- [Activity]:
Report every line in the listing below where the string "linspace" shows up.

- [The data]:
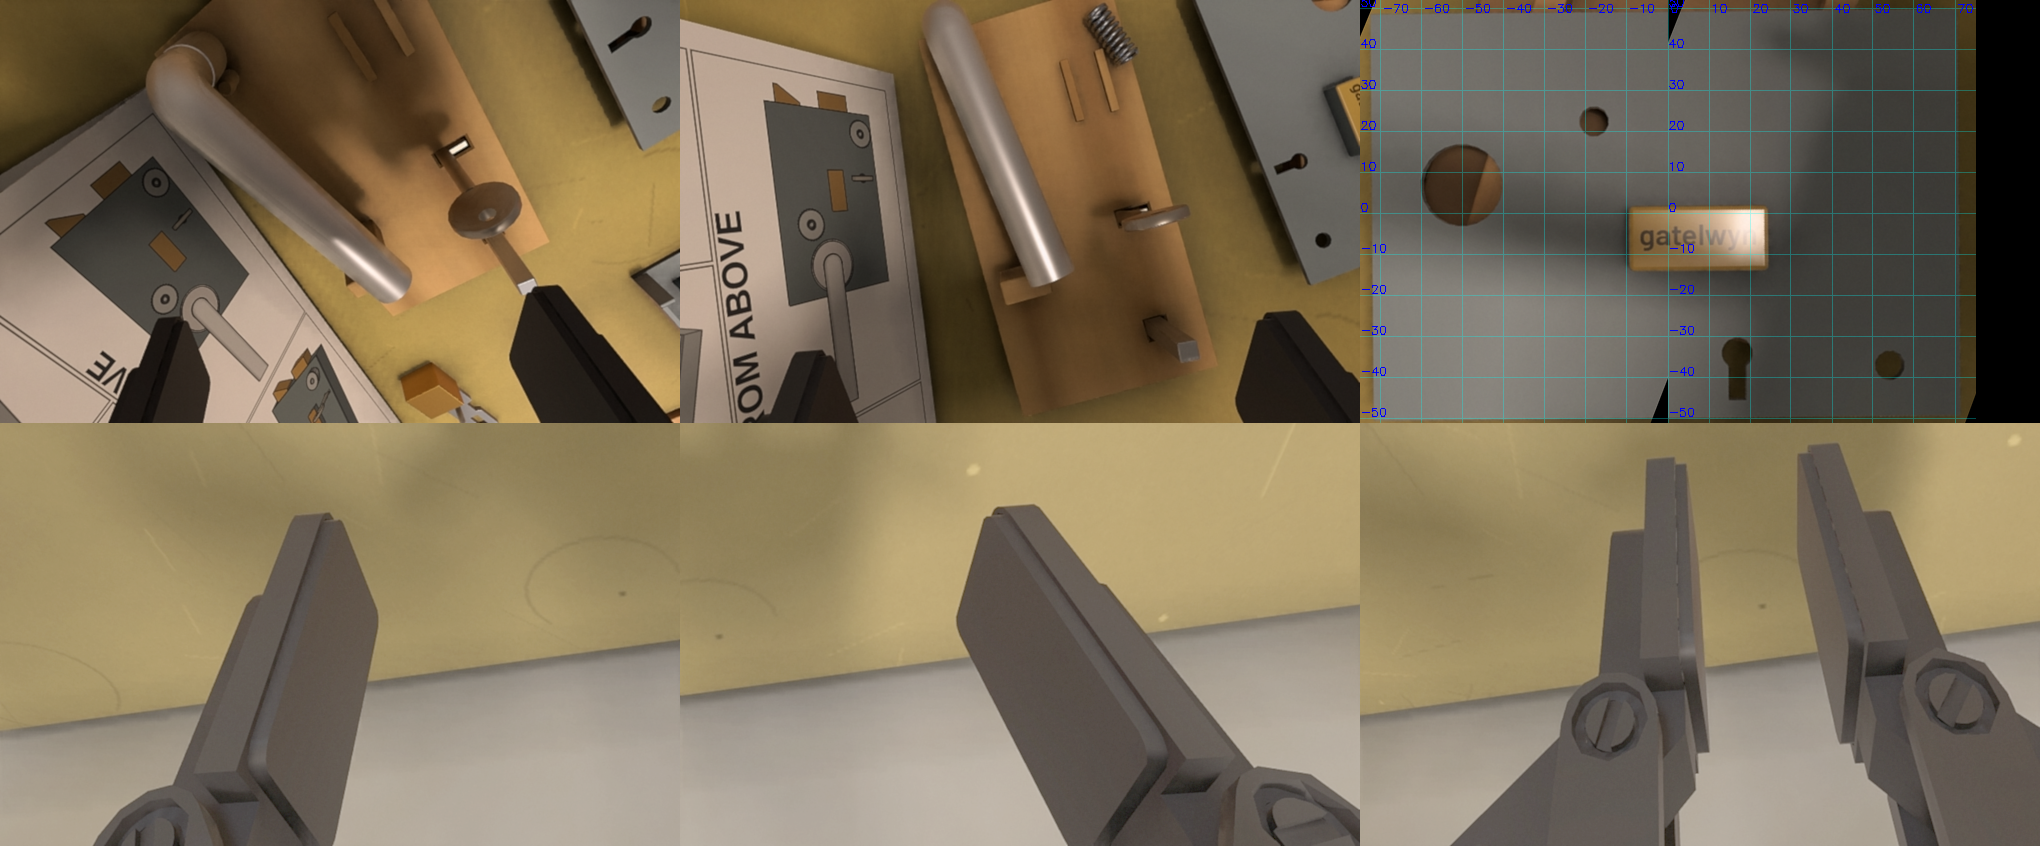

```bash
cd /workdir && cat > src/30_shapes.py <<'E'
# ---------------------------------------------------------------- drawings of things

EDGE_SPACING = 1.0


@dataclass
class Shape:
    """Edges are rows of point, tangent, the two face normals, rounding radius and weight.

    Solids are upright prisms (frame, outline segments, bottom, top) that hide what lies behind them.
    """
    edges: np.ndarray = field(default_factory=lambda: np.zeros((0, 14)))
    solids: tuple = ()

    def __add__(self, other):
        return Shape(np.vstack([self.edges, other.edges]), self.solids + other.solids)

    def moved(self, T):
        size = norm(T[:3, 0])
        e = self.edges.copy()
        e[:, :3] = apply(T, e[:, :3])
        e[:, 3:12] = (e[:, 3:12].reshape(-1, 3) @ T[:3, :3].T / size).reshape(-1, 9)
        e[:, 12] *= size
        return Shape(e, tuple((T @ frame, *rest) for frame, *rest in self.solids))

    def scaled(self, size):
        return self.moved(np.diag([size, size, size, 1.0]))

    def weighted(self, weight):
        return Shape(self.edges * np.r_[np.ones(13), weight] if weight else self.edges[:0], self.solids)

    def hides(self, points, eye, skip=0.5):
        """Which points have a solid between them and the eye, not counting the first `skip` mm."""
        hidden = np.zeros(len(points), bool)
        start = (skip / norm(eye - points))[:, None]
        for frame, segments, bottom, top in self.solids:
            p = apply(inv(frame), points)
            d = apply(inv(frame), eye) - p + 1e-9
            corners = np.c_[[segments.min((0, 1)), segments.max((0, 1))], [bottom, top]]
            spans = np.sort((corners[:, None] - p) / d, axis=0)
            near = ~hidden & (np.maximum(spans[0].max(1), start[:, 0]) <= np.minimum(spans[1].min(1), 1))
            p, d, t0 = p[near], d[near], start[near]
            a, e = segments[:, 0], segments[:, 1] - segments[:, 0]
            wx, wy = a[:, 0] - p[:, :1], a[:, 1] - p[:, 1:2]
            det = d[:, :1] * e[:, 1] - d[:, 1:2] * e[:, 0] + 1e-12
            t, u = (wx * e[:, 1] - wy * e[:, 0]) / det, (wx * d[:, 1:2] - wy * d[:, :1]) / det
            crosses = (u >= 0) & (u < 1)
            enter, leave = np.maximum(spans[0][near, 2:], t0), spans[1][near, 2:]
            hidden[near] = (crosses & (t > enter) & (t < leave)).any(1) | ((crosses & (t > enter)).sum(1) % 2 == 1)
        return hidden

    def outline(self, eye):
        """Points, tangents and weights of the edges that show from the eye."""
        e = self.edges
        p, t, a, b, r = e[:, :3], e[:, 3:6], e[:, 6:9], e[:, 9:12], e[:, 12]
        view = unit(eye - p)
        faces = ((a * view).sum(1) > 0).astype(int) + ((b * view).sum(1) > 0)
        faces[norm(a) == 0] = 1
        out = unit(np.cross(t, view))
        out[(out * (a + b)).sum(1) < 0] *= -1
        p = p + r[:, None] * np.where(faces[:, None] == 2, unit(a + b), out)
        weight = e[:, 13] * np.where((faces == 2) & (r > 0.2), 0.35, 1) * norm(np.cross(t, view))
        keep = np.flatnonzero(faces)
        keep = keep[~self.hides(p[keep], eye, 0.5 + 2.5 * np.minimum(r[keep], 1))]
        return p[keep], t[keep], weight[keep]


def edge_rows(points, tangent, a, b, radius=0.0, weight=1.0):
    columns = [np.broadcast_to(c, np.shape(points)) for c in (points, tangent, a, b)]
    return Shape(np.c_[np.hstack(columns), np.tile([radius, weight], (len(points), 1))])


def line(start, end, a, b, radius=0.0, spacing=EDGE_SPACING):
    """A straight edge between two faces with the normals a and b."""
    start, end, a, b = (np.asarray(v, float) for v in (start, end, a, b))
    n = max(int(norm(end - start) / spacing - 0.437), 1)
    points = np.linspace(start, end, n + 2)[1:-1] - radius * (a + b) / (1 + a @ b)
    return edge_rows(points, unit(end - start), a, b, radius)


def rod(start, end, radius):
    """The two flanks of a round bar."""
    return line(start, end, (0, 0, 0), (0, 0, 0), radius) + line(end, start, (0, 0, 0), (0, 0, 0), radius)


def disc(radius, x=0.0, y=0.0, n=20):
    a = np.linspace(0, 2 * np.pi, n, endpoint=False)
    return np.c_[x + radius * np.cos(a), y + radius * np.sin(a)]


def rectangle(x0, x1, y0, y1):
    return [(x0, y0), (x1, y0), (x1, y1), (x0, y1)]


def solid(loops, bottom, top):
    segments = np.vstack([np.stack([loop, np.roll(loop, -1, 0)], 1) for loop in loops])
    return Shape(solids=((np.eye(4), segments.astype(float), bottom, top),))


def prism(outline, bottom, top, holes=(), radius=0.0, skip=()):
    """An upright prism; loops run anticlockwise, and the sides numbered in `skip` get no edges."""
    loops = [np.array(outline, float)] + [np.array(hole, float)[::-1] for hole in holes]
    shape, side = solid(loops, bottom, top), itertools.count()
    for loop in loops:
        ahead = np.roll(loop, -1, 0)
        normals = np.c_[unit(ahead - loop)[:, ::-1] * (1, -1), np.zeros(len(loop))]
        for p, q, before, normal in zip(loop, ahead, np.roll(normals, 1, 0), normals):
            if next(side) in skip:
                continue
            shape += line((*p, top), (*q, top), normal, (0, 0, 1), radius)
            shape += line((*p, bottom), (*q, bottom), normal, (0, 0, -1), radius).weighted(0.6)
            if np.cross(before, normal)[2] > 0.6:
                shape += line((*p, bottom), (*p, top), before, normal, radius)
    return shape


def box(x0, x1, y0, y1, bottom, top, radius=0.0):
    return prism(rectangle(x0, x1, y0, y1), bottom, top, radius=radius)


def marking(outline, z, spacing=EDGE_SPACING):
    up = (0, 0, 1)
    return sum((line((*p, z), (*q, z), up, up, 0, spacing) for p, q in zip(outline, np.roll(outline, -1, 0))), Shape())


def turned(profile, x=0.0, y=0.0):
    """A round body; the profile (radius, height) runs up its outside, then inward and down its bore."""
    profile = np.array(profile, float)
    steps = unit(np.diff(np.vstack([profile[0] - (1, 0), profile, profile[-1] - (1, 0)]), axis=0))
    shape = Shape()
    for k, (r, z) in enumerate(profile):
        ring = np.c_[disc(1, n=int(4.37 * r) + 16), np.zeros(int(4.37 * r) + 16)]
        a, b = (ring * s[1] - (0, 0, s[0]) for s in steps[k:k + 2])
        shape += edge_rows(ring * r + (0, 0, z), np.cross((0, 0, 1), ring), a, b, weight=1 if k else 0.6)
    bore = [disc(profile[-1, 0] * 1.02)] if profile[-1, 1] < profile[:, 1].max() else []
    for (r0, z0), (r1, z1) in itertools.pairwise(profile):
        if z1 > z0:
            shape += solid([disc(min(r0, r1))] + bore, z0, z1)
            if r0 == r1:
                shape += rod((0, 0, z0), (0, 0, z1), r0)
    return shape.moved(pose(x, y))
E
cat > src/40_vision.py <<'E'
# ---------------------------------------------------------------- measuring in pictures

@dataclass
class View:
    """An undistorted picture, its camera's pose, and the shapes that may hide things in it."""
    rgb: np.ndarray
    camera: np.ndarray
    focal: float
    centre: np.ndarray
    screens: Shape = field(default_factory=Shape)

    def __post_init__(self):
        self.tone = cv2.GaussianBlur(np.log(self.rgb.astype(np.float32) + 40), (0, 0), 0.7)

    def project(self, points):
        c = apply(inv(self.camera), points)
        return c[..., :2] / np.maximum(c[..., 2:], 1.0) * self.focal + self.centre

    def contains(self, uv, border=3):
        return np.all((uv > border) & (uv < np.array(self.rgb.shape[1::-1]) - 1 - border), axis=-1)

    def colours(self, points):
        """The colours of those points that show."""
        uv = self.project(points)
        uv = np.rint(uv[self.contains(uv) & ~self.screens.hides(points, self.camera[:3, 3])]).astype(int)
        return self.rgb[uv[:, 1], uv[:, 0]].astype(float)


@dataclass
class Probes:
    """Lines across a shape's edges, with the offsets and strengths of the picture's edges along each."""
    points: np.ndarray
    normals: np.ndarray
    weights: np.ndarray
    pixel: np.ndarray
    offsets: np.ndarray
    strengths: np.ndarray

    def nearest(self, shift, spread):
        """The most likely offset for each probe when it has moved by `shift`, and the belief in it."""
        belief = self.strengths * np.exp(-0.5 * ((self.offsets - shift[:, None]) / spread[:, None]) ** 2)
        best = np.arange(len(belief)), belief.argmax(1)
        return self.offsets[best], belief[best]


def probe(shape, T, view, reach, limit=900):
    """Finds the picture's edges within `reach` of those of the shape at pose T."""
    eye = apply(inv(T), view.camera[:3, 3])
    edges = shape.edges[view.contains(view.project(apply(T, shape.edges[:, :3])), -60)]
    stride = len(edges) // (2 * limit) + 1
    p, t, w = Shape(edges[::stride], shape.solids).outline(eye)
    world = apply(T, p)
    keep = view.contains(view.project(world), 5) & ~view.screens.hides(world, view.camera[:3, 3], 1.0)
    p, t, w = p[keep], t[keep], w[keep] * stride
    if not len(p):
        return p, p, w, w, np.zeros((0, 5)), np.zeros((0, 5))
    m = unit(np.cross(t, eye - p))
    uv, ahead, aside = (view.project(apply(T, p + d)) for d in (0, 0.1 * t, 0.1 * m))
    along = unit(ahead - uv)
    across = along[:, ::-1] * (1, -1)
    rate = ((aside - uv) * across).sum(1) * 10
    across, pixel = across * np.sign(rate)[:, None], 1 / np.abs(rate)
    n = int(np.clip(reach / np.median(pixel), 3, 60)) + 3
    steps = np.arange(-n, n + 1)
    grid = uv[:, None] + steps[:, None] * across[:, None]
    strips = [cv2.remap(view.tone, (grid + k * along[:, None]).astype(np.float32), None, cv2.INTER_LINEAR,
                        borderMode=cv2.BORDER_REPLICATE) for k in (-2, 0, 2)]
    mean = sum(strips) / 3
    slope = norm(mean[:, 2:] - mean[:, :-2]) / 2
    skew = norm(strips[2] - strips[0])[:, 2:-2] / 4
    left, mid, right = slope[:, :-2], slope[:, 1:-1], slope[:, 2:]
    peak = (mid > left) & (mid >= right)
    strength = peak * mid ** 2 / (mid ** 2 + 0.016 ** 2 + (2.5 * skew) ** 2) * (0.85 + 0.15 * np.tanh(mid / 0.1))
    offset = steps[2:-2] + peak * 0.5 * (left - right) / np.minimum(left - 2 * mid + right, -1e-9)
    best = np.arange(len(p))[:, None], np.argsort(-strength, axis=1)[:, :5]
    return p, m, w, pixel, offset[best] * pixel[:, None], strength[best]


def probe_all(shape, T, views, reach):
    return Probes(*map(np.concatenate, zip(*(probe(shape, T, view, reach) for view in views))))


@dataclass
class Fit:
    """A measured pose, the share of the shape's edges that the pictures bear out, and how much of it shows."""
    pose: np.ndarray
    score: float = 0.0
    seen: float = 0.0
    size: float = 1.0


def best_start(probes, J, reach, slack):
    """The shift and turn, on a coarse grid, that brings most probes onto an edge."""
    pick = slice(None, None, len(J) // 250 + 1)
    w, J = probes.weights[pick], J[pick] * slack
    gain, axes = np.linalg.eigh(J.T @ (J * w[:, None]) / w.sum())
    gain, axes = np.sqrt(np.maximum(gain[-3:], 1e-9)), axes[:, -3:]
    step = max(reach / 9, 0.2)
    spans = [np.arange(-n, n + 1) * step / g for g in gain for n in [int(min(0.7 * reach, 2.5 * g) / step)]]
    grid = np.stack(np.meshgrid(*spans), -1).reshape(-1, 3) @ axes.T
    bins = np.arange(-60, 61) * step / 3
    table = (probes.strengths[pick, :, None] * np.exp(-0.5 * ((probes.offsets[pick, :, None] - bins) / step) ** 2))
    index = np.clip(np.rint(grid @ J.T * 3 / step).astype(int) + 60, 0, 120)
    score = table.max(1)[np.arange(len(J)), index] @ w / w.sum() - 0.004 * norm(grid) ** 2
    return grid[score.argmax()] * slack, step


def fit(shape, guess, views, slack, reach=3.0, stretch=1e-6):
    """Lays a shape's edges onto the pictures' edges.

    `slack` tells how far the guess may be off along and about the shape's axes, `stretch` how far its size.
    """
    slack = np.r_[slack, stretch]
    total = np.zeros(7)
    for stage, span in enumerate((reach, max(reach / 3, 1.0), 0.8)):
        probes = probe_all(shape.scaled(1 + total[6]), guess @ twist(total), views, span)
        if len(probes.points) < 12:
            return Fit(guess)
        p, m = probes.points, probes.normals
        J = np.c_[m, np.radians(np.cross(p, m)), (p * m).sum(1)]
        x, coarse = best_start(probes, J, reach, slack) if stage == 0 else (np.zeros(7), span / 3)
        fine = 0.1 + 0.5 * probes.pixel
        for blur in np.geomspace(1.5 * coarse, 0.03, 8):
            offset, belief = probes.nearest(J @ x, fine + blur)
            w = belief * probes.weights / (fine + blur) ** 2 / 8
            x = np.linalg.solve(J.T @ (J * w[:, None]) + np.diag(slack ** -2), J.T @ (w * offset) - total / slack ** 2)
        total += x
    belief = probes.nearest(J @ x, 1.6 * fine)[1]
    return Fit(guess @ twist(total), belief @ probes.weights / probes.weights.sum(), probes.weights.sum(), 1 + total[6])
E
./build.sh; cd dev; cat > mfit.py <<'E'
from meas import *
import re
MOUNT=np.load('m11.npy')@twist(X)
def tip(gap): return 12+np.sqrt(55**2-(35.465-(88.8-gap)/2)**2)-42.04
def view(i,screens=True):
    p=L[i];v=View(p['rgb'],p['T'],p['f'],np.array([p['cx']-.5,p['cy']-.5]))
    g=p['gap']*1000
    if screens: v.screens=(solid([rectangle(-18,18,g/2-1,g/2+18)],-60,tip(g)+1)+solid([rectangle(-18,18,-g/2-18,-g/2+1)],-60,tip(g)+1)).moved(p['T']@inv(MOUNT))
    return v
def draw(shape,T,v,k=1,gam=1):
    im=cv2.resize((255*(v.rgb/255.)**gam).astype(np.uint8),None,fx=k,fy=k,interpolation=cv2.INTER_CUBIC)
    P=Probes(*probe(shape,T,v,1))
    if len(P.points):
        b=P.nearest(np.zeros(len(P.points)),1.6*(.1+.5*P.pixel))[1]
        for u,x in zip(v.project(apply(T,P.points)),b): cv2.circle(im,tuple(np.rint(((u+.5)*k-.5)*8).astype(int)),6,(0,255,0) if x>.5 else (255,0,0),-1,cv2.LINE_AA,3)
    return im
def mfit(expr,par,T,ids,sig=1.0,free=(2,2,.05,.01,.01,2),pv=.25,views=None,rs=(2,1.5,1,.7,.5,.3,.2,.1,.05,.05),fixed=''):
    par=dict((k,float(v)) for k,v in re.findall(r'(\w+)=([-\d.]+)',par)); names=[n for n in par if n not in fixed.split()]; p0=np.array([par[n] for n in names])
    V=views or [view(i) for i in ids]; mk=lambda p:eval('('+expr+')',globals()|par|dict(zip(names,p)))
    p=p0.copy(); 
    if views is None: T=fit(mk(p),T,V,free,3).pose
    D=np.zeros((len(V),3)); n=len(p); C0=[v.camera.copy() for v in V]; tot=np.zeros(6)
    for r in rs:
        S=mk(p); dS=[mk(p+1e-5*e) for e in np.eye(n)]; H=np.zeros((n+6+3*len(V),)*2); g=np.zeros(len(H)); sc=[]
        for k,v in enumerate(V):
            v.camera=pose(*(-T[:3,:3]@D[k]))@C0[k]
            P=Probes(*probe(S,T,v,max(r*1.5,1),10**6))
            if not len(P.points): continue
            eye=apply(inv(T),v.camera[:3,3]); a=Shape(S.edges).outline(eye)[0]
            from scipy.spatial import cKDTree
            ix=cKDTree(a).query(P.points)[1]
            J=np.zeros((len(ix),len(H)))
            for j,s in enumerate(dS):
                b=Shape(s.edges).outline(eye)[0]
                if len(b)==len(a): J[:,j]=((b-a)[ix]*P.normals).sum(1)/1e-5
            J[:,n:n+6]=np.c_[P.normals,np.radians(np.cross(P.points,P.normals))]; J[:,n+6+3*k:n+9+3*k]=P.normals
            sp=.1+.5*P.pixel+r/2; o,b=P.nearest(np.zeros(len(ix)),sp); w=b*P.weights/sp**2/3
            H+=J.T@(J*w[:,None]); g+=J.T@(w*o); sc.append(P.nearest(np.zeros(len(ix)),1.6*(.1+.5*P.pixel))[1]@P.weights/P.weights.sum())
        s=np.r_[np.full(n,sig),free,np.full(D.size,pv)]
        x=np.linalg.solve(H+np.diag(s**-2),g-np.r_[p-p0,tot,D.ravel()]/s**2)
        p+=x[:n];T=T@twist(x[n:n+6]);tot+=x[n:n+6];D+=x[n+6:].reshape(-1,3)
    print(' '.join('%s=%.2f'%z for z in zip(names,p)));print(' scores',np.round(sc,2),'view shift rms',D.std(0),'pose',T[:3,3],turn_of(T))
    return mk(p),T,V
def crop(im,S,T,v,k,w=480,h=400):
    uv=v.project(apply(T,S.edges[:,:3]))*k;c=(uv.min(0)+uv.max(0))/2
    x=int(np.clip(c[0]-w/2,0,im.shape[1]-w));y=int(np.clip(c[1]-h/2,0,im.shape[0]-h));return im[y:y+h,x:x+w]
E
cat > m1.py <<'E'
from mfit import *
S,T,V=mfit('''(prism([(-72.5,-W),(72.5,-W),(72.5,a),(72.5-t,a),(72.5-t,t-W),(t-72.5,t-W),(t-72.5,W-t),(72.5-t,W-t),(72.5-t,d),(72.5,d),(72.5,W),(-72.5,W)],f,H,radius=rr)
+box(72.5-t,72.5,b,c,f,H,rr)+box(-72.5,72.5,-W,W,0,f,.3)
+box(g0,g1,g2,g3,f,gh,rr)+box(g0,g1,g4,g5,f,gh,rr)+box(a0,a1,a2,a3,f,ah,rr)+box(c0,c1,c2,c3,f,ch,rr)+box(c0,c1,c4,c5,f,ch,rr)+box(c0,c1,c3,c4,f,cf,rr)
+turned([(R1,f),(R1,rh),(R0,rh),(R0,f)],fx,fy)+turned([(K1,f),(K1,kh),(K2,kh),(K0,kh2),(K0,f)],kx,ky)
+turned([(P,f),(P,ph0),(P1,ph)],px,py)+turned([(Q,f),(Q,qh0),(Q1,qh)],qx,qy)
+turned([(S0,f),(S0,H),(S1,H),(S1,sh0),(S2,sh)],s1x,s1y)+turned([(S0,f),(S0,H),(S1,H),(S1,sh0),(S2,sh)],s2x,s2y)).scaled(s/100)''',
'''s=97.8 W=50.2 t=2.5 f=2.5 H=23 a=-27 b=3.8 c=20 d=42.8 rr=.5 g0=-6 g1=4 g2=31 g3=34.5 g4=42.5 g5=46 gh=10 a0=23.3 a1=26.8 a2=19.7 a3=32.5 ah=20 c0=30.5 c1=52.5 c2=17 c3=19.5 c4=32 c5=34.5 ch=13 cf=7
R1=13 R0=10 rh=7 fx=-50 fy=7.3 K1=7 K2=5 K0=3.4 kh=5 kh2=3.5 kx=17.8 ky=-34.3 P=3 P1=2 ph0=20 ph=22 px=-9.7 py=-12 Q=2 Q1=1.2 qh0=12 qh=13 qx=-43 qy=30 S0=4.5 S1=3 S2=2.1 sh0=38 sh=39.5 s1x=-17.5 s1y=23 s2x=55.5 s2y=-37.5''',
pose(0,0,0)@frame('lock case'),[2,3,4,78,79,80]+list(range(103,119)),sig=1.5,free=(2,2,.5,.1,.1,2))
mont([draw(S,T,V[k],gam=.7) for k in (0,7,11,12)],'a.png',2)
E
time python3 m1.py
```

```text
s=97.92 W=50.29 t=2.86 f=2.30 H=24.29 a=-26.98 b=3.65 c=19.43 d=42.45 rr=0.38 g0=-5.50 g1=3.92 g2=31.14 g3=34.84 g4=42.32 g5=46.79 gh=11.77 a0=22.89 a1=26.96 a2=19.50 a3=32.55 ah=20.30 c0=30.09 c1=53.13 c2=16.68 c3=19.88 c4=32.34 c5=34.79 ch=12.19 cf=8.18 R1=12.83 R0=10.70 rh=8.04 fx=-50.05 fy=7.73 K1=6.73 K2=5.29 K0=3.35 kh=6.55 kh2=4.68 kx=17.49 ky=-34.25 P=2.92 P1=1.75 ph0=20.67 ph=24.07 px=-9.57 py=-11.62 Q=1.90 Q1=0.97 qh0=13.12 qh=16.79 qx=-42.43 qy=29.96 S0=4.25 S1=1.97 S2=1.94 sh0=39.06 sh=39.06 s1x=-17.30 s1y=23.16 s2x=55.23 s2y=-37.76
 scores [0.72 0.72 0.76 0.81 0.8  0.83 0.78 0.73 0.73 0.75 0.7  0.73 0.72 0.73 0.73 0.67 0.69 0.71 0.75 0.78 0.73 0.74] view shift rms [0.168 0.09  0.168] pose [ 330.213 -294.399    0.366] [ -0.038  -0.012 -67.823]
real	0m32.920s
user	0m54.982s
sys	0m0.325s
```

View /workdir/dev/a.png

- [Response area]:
    points = np.linspace(start, end, n + 2)[1:-1] - radius * (a + b) / (1 + a @ b)
    a = np.linspace(0, 2 * np.pi, n, endpoint=False)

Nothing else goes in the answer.